Interpretable Safety Alignment via SAE-Constructed Low-Rank Subspace Adaptation
Dianyun Wang, Qingsen Ma, Yuhu Shang, Zhifeng Lu, Zhenbo Xu, Lechen Ning, Huijia Wu, Zhaofeng He
TL;DR
This work tackles safety alignment for large language models by addressing polysemantic representations that impede identifying task-relevant subspaces. It introduces Sparse Autoencoders to disentangle activations into monosemantic features and constructs an explicit, SAE-derived subspace used to initialize the LoRA output projection, grounding updates in interpretable directions. Theoretical analysis shows SAE-based subspace recovery can achieve arbitrarily small error under monosemanticity, unlike direct polysemantic recovery, and empirically the method yields state-of-the-art safety performance with only ~0.2% of parameters updated, approaching RLHF baselines.

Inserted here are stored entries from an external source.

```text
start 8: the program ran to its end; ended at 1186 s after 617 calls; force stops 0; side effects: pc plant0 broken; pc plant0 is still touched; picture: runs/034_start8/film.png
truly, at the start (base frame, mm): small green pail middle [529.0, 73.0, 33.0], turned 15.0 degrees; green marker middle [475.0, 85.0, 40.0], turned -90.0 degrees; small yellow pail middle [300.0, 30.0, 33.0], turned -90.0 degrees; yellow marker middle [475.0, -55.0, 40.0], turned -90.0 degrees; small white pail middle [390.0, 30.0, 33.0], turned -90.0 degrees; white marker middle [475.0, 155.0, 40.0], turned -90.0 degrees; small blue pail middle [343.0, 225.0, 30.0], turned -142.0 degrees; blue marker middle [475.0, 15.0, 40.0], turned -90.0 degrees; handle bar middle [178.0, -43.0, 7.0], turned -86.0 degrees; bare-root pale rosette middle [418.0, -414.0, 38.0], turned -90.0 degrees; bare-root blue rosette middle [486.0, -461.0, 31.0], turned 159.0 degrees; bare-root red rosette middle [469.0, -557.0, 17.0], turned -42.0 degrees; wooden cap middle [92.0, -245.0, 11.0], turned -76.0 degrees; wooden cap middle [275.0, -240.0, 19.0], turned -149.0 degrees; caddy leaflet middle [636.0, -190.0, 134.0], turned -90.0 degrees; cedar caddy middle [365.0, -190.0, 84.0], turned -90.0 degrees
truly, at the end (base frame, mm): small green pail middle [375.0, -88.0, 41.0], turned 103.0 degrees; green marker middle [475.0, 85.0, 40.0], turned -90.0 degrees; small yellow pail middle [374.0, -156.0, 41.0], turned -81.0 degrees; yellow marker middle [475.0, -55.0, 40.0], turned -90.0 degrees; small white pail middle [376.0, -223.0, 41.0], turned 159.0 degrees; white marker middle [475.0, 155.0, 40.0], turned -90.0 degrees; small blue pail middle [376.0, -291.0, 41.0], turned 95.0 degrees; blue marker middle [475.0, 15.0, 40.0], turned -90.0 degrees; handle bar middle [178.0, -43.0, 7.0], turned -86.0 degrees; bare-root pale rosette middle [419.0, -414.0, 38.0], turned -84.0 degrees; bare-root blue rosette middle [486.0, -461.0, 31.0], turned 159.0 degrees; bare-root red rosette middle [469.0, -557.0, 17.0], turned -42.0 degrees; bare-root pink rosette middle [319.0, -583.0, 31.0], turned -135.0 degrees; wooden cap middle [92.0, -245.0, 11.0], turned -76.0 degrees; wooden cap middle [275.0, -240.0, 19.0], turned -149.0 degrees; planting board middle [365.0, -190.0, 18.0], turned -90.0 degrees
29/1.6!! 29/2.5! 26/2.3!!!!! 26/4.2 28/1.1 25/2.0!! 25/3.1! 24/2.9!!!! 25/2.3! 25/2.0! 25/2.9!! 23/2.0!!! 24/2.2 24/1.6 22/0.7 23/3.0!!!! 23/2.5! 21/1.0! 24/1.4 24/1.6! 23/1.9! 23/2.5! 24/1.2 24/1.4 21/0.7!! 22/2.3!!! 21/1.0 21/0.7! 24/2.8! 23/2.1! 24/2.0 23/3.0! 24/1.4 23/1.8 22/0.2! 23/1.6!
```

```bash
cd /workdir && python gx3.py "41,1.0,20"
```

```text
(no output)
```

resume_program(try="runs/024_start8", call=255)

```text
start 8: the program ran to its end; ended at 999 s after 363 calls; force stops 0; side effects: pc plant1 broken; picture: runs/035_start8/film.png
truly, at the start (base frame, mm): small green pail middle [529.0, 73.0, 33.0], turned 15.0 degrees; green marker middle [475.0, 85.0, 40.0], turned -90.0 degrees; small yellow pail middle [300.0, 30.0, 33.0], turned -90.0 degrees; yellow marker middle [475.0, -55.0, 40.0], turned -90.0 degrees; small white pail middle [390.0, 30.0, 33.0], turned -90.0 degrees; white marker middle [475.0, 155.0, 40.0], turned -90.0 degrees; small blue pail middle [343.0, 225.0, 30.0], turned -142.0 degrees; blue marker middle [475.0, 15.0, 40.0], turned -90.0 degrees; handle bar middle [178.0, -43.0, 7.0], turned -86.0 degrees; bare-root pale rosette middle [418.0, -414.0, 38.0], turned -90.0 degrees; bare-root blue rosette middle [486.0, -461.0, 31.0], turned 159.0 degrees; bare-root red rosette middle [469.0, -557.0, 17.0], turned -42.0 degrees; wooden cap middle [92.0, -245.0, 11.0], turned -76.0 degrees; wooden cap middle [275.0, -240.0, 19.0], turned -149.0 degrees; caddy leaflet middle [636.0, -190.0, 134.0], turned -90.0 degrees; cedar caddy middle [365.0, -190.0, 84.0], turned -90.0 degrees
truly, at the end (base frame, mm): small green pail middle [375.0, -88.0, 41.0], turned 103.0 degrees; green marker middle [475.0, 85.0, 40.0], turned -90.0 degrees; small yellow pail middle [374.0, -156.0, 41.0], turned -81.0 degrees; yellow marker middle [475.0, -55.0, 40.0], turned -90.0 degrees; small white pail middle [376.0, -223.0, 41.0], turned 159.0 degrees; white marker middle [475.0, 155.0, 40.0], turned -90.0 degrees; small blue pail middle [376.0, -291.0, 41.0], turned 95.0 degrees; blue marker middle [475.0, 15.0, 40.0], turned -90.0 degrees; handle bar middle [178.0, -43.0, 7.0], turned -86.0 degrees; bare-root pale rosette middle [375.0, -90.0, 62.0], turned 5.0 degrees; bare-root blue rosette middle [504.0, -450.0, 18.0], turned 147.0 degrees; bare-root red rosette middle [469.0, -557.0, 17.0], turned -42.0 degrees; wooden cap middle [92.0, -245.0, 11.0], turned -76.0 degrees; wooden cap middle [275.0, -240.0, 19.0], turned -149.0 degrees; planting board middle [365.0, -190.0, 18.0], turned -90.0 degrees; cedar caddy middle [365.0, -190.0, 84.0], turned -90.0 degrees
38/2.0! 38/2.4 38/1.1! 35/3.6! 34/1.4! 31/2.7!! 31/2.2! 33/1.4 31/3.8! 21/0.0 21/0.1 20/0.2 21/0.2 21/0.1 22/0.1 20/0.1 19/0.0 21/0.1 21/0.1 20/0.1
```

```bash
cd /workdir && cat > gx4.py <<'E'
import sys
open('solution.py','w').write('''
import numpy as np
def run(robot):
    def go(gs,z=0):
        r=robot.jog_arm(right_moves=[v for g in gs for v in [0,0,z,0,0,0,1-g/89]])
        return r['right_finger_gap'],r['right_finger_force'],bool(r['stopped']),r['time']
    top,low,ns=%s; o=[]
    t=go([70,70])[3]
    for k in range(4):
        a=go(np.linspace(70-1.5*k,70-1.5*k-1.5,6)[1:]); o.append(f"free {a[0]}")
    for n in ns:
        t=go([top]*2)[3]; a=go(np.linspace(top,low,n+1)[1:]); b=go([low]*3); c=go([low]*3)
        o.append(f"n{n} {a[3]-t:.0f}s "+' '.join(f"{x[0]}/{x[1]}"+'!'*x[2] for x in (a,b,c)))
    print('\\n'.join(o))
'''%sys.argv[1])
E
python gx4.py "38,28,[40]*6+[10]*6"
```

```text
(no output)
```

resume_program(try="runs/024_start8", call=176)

The approach provides mechanistic interpretability for the learned alignment subspace and demonstrates robust improvements across model families and datasets, suggesting a practical path to safer, more transparent PEFT for LLMs.
Abstract
Parameter-efficient fine-tuning has become the dominant paradigm for adapting large language models to downstream tasks. Low-rank adaptation methods such as LoRA operate under the assumption that task-relevant weight updates reside in a low-rank subspace, yet this subspace is learned implicitly from data in a black-box manner, offering no interpretability or direct control. We hypothesize that this difficulty stems from polysemanticity--individual dimensions encoding multiple entangled concepts. To address this, we leverage pre-trained Sparse Autoencoders (SAEs) to identify task-relevant features in a disentangled feature space, then construct an explicit, interpretable low-rank subspace to guide adapter initialization. We provide theoretical analysis proving that under monosemanticity assumptions, SAE-based subspace identification achieves arbitrarily small recovery error, while direct identification in polysemantic space suffers an irreducible error floor. On safety alignment, our method achieves up to 99.6% safety rate--exceeding full fine-tuning by 7.4 percentage points and approaching RLHF-based methods--while updating only 0.19-0.24% of parameters. Crucially, our method provides interpretable insights into the learned alignment subspace through the semantic grounding of SAE features. Our work demonstrates that incorporating mechanistic interpretability into the fine-tuning process can simultaneously improve both performance and transparency.